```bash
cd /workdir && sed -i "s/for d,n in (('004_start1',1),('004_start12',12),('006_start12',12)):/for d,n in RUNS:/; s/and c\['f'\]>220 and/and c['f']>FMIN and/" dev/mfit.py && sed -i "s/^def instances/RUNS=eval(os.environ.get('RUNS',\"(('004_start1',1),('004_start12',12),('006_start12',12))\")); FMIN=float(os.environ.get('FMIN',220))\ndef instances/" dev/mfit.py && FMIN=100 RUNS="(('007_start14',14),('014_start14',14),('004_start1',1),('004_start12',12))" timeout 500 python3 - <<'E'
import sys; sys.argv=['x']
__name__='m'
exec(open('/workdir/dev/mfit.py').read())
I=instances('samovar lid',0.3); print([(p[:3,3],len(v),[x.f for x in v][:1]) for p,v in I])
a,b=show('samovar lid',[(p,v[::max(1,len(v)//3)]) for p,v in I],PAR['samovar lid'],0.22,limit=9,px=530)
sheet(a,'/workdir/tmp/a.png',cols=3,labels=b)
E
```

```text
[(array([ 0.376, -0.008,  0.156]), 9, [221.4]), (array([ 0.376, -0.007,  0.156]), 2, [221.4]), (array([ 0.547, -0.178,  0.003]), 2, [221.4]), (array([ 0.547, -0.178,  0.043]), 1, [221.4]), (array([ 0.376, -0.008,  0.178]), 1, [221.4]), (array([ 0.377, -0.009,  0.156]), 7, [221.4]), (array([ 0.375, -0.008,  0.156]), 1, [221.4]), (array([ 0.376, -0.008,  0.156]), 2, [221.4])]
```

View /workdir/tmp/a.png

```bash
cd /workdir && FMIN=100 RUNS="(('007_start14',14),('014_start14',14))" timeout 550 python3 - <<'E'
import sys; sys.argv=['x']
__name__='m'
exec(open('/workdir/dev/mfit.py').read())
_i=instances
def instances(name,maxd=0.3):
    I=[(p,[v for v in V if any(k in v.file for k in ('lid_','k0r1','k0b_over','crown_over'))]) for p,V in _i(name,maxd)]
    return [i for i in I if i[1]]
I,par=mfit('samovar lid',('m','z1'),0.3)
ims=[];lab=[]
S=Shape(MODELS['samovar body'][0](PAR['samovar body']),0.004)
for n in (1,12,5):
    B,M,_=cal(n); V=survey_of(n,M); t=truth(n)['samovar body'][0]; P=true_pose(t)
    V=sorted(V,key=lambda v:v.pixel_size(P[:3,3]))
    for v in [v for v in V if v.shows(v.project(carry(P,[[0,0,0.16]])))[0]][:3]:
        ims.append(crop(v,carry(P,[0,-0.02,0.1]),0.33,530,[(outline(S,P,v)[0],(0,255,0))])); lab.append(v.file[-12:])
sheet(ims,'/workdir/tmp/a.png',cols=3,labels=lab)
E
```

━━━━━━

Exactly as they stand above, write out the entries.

```bash
cd /workdir && sed -i "s/for d,n in (('004_start1',1),('004_start12',12),('006_start12',12)):/for d,n in RUNS:/; s/and c\['f'\]>220 and/and c['f']>FMIN and/" dev/mfit.py && sed -i "s/^def instances/RUNS=eval(os.environ.get('RUNS',\"(('004_start1',1),('004_start12',12),('006_start12',12))\")); FMIN=float(os.environ.get('FMIN',220))\ndef instances/" dev/mfit.py && FMIN=100 RUNS="(('007_start14',14),('014_start14',14),('004_start1',1),('004_start12',12))" timeout 500 python3 - <<'E'
import sys; sys.argv=['x']
__name__='m'
exec(open('/workdir/dev/mfit.py').read())
I=instances('samovar lid',0.3); print([(p[:3,3],len(v),[x.f for x in v][:1]) for p,v in I])
a,b=show('samovar lid',[(p,v[::max(1,len(v)//3)]) for p,v in I],PAR['samovar lid'],0.22,limit=9,px=530)
sheet(a,'/workdir/tmp/a.png',cols=3,labels=b)
E
```

```text
[(array([ 0.376, -0.008,  0.156]), 9, [221.4]), (array([ 0.376, -0.007,  0.156]), 2, [221.4]), (array([ 0.547, -0.178,  0.003]), 2, [221.4]), (array([ 0.547, -0.178,  0.043]), 1, [221.4]), (array([ 0.376, -0.008,  0.178]), 1, [221.4]), (array([ 0.377, -0.009,  0.156]), 7, [221.4]), (array([ 0.375, -0.008,  0.156]), 1, [221.4]), (array([ 0.376, -0.008,  0.156]), 2, [221.4])]
```

View /workdir/tmp/a.png

```bash
cd /workdir && FMIN=100 RUNS="(('007_start14',14),('014_start14',14))" timeout 550 python3 - <<'E'
import sys; sys.argv=['x']
__name__='m'
exec(open('/workdir/dev/mfit.py').read())
_i=instances
def instances(name,maxd=0.3):
    I=[(p,[v for v in V if any(k in v.file for k in ('lid_','k0r1','k0b_over','crown_over'))]) for p,V in _i(name,maxd)]
    return [i for i in I if i[1]]
I,par=mfit('samovar lid',('m','z1'),0.3)
ims=[];lab=[]
S=Shape(MODELS['samovar body'][0](PAR['samovar body']),0.004)
for n in (1,12,5):
    B,M,_=cal(n); V=survey_of(n,M); t=truth(n)['samovar body'][0]; P=true_pose(t)
    V=sorted(V,key=lambda v:v.pixel_size(P[:3,3]))
    for v in [v for v in V if v.shows(v.project(carry(P,[[0,0,0.16]])))[0]][:3]:
        ims.append(crop(v,carry(P,[0,-0.02,0.1]),0.33,530,[(outline(S,P,v)[0],(0,255,0))])); lab.append(v.file[-12:])
sheet(ims,'/workdir/tmp/a.png',cols=3,labels=lab)
E
```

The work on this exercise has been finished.